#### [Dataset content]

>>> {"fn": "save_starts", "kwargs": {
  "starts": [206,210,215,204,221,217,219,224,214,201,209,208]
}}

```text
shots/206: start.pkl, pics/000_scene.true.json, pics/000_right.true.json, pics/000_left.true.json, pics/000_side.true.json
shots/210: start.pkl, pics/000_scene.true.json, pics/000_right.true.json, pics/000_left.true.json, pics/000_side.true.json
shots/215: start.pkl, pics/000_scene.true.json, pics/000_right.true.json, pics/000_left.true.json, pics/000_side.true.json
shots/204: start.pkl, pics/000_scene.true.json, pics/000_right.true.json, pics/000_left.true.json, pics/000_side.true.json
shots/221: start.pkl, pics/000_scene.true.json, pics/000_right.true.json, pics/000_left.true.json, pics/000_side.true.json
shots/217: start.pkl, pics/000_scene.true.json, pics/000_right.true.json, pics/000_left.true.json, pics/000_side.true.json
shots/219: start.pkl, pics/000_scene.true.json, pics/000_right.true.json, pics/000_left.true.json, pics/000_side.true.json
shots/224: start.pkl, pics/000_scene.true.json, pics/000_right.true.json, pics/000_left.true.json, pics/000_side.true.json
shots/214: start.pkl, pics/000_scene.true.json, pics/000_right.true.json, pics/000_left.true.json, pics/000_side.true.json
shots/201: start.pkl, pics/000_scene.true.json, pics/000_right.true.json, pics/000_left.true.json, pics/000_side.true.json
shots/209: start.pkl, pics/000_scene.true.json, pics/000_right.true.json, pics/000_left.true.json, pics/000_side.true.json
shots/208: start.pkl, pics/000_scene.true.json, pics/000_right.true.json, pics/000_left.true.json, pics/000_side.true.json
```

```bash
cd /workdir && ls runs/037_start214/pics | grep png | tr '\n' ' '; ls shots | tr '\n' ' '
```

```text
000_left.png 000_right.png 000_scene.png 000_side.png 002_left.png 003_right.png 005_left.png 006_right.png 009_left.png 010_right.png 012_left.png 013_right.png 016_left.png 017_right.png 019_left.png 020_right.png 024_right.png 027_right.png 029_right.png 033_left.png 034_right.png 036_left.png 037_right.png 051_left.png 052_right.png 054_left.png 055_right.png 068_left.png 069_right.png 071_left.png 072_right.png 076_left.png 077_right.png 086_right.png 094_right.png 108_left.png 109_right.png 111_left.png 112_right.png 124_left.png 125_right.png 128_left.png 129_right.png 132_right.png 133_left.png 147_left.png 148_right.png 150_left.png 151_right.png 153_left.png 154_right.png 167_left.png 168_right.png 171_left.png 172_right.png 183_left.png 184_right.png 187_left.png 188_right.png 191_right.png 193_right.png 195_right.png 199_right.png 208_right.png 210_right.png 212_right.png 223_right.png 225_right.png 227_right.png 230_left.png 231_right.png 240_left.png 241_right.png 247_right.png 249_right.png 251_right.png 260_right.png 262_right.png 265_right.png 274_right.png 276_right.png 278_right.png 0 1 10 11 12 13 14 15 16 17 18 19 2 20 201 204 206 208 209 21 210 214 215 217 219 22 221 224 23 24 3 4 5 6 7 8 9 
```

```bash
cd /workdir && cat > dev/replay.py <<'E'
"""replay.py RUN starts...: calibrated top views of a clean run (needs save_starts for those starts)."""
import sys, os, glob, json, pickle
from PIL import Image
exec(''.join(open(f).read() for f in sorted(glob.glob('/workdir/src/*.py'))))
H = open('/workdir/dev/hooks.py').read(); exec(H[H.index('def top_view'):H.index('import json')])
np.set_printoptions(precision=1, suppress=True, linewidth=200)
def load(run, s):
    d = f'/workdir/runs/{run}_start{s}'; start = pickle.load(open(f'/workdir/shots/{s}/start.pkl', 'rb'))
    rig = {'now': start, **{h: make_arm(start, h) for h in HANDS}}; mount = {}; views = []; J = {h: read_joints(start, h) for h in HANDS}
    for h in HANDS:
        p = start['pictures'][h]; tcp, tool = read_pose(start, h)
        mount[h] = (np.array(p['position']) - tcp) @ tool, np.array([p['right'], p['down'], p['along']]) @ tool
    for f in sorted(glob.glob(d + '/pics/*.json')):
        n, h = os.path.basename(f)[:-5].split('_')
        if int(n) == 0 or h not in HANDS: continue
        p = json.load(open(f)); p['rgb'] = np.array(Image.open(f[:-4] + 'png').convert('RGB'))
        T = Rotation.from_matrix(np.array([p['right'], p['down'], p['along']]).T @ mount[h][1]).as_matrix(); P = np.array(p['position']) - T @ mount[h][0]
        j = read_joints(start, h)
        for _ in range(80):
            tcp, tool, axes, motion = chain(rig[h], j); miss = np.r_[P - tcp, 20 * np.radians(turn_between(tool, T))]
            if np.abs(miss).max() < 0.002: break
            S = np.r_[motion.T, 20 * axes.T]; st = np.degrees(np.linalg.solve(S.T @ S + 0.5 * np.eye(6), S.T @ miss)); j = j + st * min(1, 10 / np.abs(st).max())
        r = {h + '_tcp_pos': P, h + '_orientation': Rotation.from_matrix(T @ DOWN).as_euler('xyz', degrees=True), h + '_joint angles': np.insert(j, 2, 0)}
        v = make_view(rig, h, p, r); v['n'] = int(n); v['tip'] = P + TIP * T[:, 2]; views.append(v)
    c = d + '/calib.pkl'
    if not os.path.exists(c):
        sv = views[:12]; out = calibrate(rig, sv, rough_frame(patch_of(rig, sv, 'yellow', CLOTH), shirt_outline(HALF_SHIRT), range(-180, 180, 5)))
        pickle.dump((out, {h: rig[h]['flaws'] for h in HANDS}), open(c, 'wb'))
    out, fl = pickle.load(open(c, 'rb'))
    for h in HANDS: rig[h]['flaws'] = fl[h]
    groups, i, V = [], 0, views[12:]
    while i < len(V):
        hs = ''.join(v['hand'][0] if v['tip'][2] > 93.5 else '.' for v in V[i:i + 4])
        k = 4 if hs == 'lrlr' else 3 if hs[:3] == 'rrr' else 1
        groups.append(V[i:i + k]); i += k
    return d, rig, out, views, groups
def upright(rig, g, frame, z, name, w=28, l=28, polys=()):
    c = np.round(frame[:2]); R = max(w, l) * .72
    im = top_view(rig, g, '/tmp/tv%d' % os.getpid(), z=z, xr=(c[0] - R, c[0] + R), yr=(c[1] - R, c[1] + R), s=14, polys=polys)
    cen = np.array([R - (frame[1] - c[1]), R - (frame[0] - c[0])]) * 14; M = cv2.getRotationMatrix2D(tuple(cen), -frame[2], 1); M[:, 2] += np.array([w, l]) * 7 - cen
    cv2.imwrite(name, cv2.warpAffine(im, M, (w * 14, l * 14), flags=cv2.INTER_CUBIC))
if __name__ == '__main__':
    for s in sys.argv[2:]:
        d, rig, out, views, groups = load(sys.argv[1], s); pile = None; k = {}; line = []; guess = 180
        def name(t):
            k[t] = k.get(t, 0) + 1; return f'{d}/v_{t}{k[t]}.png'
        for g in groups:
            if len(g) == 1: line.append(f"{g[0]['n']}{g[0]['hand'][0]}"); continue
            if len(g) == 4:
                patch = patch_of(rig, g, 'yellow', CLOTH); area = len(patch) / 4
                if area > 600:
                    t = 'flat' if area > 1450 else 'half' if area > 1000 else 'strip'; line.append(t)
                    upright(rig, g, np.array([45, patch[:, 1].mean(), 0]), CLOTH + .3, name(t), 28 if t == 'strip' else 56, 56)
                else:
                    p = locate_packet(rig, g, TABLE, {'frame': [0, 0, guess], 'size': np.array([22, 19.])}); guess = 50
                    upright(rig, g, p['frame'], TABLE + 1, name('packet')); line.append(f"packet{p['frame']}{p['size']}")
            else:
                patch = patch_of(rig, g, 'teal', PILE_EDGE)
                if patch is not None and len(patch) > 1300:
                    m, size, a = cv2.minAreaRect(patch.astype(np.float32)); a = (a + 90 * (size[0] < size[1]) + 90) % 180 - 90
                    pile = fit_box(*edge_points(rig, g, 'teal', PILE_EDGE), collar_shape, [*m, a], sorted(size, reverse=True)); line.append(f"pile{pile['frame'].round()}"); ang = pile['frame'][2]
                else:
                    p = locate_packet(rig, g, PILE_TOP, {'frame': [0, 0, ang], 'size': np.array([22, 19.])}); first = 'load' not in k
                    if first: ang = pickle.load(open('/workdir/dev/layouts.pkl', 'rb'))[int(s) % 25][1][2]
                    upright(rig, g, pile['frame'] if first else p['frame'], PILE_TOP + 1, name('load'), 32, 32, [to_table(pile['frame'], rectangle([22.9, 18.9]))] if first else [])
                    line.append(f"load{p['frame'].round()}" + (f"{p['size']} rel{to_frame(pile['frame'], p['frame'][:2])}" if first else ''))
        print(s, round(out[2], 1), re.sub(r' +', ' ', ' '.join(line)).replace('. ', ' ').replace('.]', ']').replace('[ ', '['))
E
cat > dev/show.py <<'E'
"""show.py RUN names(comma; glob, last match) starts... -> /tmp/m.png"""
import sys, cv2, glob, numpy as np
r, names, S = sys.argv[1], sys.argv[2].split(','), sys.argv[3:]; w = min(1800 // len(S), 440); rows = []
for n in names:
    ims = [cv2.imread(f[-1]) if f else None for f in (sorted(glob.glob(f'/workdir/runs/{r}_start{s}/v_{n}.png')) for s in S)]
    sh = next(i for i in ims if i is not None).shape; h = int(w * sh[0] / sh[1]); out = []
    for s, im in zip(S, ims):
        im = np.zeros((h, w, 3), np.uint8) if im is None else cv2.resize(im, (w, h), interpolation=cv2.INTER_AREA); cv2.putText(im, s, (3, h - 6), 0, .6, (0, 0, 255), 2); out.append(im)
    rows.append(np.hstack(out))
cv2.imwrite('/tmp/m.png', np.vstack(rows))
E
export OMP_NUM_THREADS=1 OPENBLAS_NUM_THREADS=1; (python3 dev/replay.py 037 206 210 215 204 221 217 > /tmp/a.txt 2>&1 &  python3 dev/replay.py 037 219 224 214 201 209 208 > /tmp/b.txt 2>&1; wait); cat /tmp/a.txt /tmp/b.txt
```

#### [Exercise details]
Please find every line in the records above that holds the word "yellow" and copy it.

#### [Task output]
        sv = views[:12]; out = calibrate(rig, sv, rough_frame(patch_of(rig, sv, 'yellow', CLOTH), shirt_outline(HALF_SHIRT), range(-180, 180, 5)))
                patch = patch_of(rig, g, 'yellow', CLOTH); area = len(patch) / 4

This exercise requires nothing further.